Monday, July 22, 2024

Heart of a Servant

For 24 years, I have been an active servant in my church. 

I started as a youth group member who was there every time the doors opened, went on all the trips, stood in front of the congregation and gave the mission reports. I became the audio-visual technician, nearly every Sunday for almost six years. I was a member of the Vacation Bible School cast and an activity leader. I was the church webmaster and undertook a major redesign of our digital presence. More recently, I have monitored our livestream services. I tended the nursery. I taught a Sunday School class. I was a member of a small group, often leading some conversations therein. I worked with our benevolence ministry, providing funds to those in need.

I have spoken routinely for more than ten years, offering Communion devotionals or, as I like to say, setting the Table. I have prepare the Communion elements. I have cleaned them up. I have passed the plates, and I have stood at the doors to greet. I have coordinated the volunteers who do these things. I have preached one sermon. I have been part of the praise band and have even added vocals a few times here and there. 

For more than a decade, I changed the furnace filters in all 28 units in the building. I have replaced a couple of broken toilet parts and one faulty water valve. 

When I say that I have been an active servant in my church, I mean it. 

This stems from a servant's heart that God has put in me, well before I knew Him or the church. It's just the way I'm wired. 

As a young kid, outside of the church, I volunteered to deliver the fluoride treatments to the other students in the school. I worked in the library, shelving books and dusting shelves. I spent a good deal of my time in the essential skills classroom, helping the kids with greater physical and mental needs. I was out in the heat helping to build what we called the Friendship Bridge on the ground that separated my elementary school from the one next door, and I learned to lay block so I could help with the foundation for a historic one-room schoolhouse that was being moved to our grounds. 

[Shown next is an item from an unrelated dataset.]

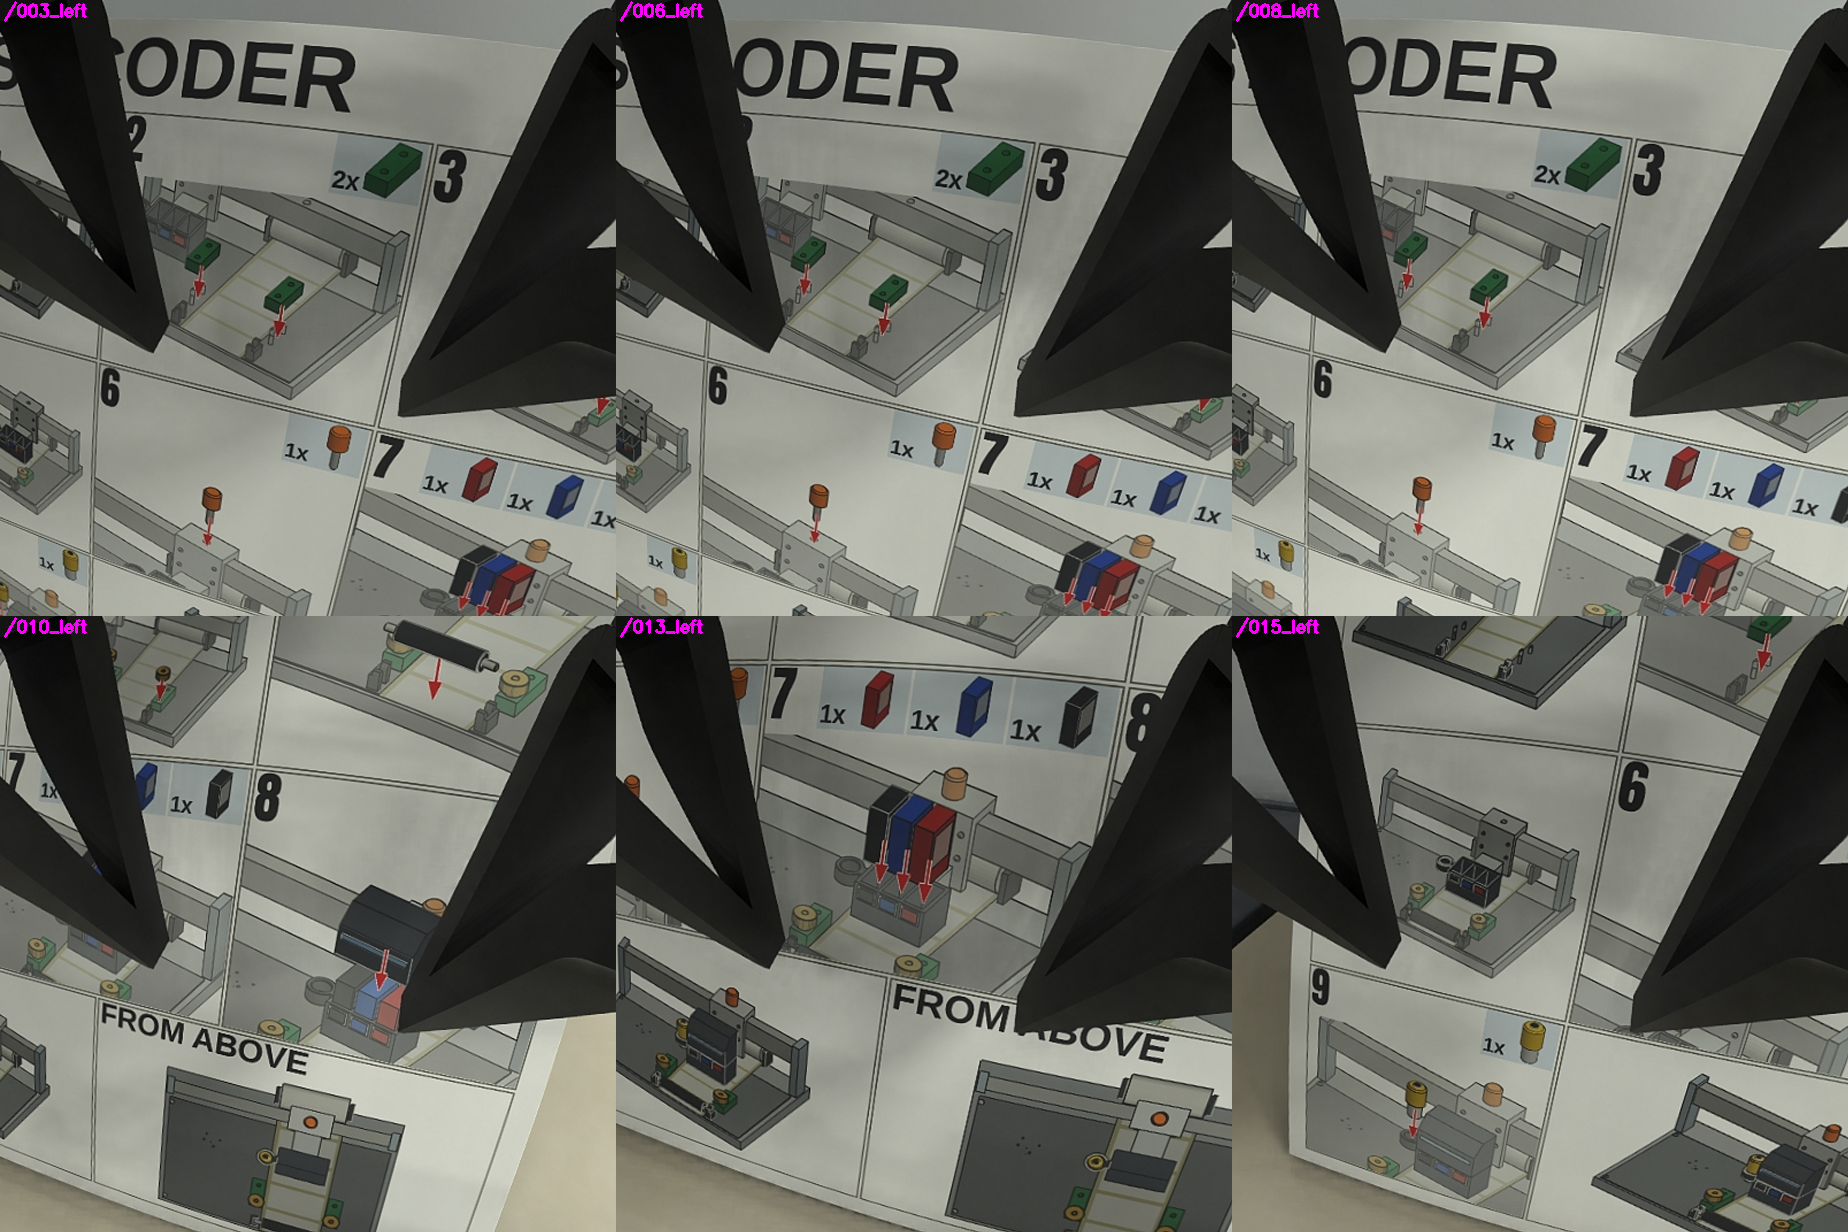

If there is something to be done, I am wired to simply do it. I have always been this way. I rarely count the cost to myself. 

But...there is one. 

It's something I didn't realize or recognize or understand until very recently. Having been separated from my church now for almost 18 months (by force of medical realities), I'm not serving like I used to. There's not some task that I have to accomplish every Sunday, not something I am responsible for making happen. 

It took a long time being away, a long string of Sundays without duties for me to come to the realization that I did, but when I finally saw it, it broke my heart. It broke my servant's heart. 

See, yes, I have the heart of a servant; I always have, I always will. But somewhere along the way, that servant's heart led me straight down the path to a servant's faith. 

And that's not as good a thing as it sounds.